ANTHONY W. ISHII, Chief Judge.

This case stems from a Licensing Agreement (“the Agreement”) between Petitioner Kim-Cl, LLC (“Kim”) and Respondent Valent Biosciences Corp. (“Valent”). 1 In 2010, the parties attended an arbitration. Kim seeks to have the arbitration award confirmed under 9 U.S.C. § 9, that is, the Federal Arbitration Act (“FAA”). Valent seeks to vacate the arbitration award. For the reasons that follow, the Court will deny Valent’s motion and confirm the arbitration award.

GENERAL BACKGROUND

From the submissions of the parties, in July 1999, Kim and Valent entered into the Agreement in order for Kim to provide Valent a license to market, sell, and promote for use on specified crops an agriculture chemical known as CPPU. See Respondent’s Exs. 1.4, 1.7. As one of the Agreement’s recitals states:

WHEREAS, the Parties wish to enter into a licensing, development and supply arrangement, upon terms and conditions to be defined below, respecting the [Kim] technology and Products, whereby *1261 [Valent] shall have the exclusive right to use, market, promote, and sell certain products containing the [Kim] technology for use on Grapes, as defined below, in the Territory, defined below, and upon the terms contained therein.

Id. at 1.4. The Agreement identifies the territory to which the license applies as the United States. See id. at 1.6, 1.7. As indicated in the quoted recital, the crop for which Valent is to sell CPPU is identified as grapes (kiwis appear to have been added through a later addendum). See id. at 1.4,1.5,1.7,1.42. Section 2.2 of the Agreement, which is entitled “[Valent] Exclusivity,” establishes five conditions that Valent must meet in order “to maintain its exclusive right and license” to sell CPPU. See id. at 1.7, 1.8. Section 2.2(c) sets one of the requirements as the purchase of a specified minimum quantity of CPPU. See id. Of particular note, the end of § 2.2 provides: “If [Valent] fails to meet the above conditions in the Territory, [Va-lent’s] exclusive right to sell Products in the Territory shall be deemed non-exclusive ....” Id. at 1.8.

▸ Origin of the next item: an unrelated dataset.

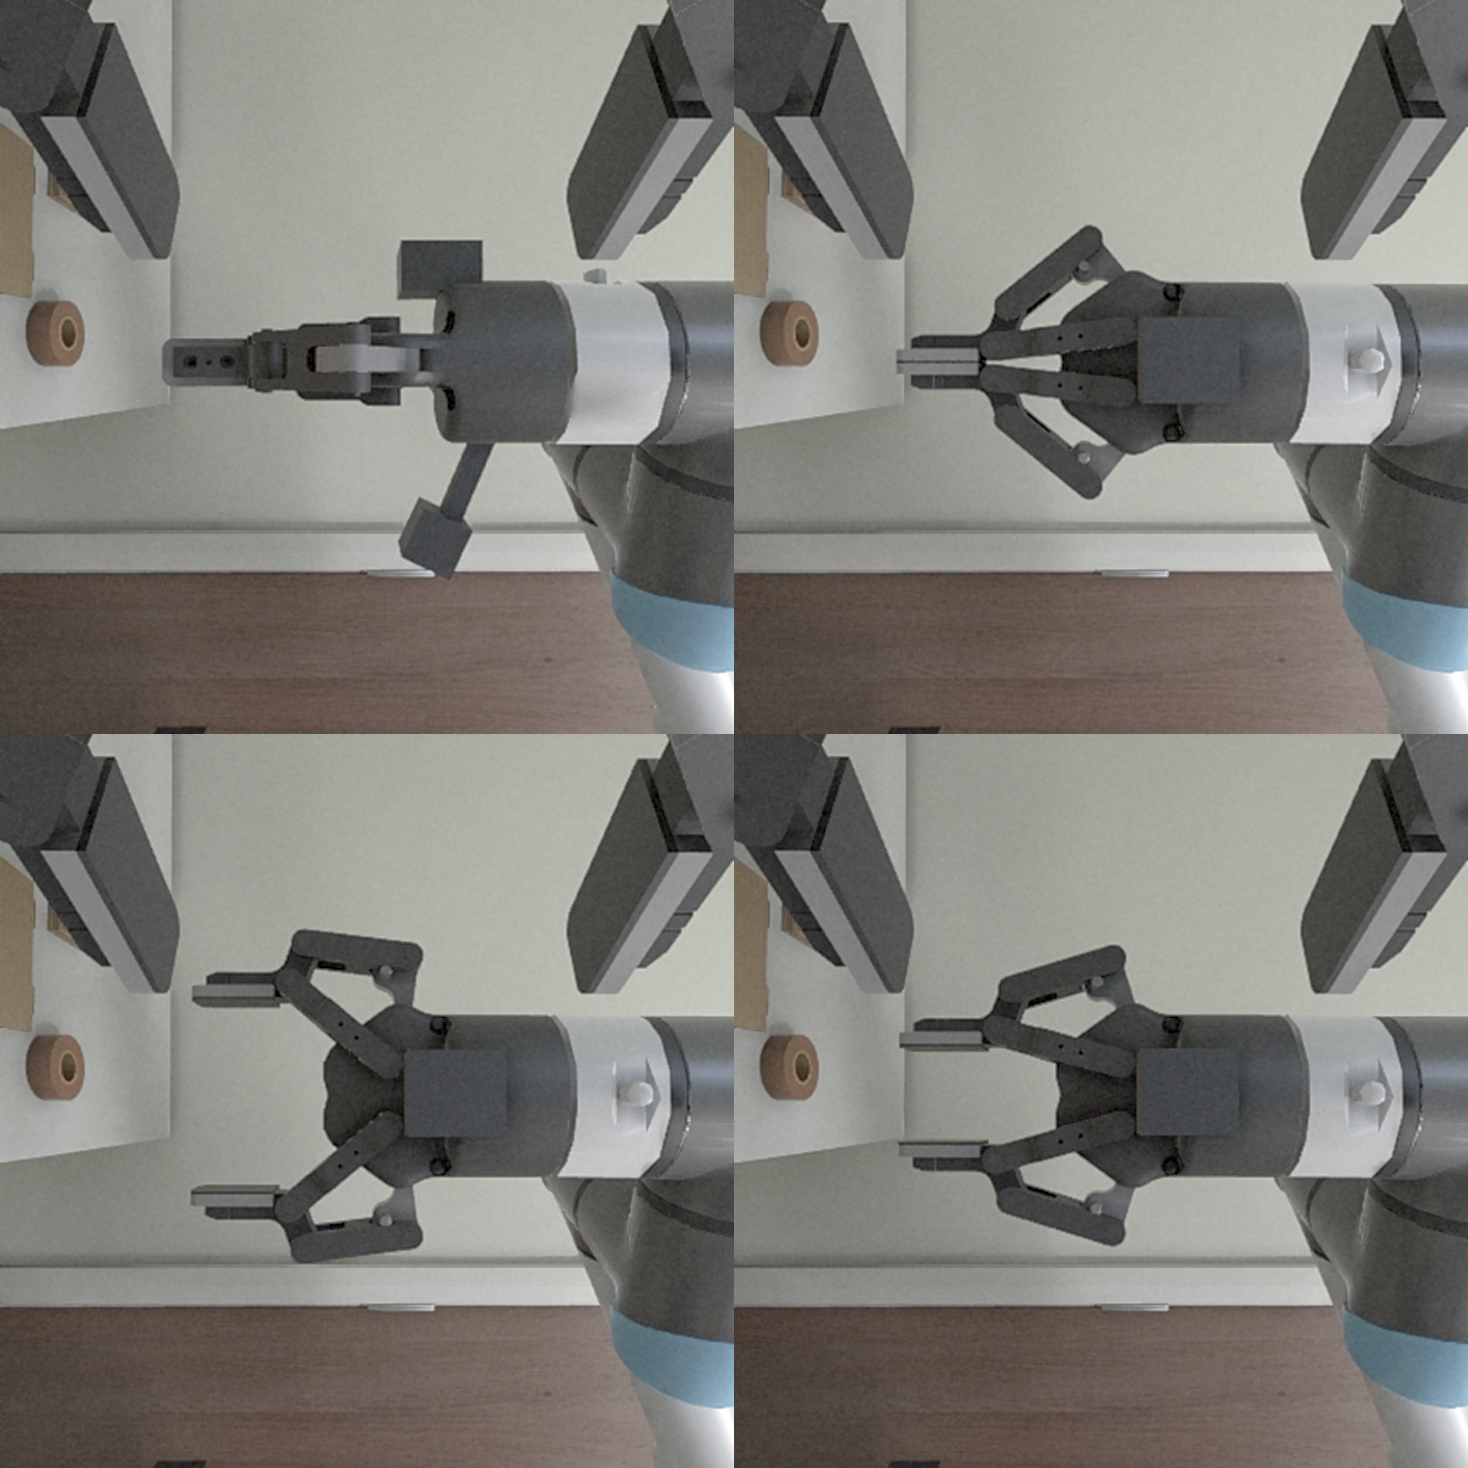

In 2008, the parties had an arbitration with arbitrator Michael Roberts. The arbitrator found for Kim on 6 of 9 issues and declared Kim to be the prevailing party. See Respondent’s Ex. 6.11.

In 2010, the parties had a second arbitration, again with arbitrator Michael Roberts. On March 30, 2010, the arbitrator issued a final award. The arbitrator found in favor of Kim on 5 of 6 issues and declared Kim to be the prevailing party. See Respondent’s Ex. A at pp. 6-8.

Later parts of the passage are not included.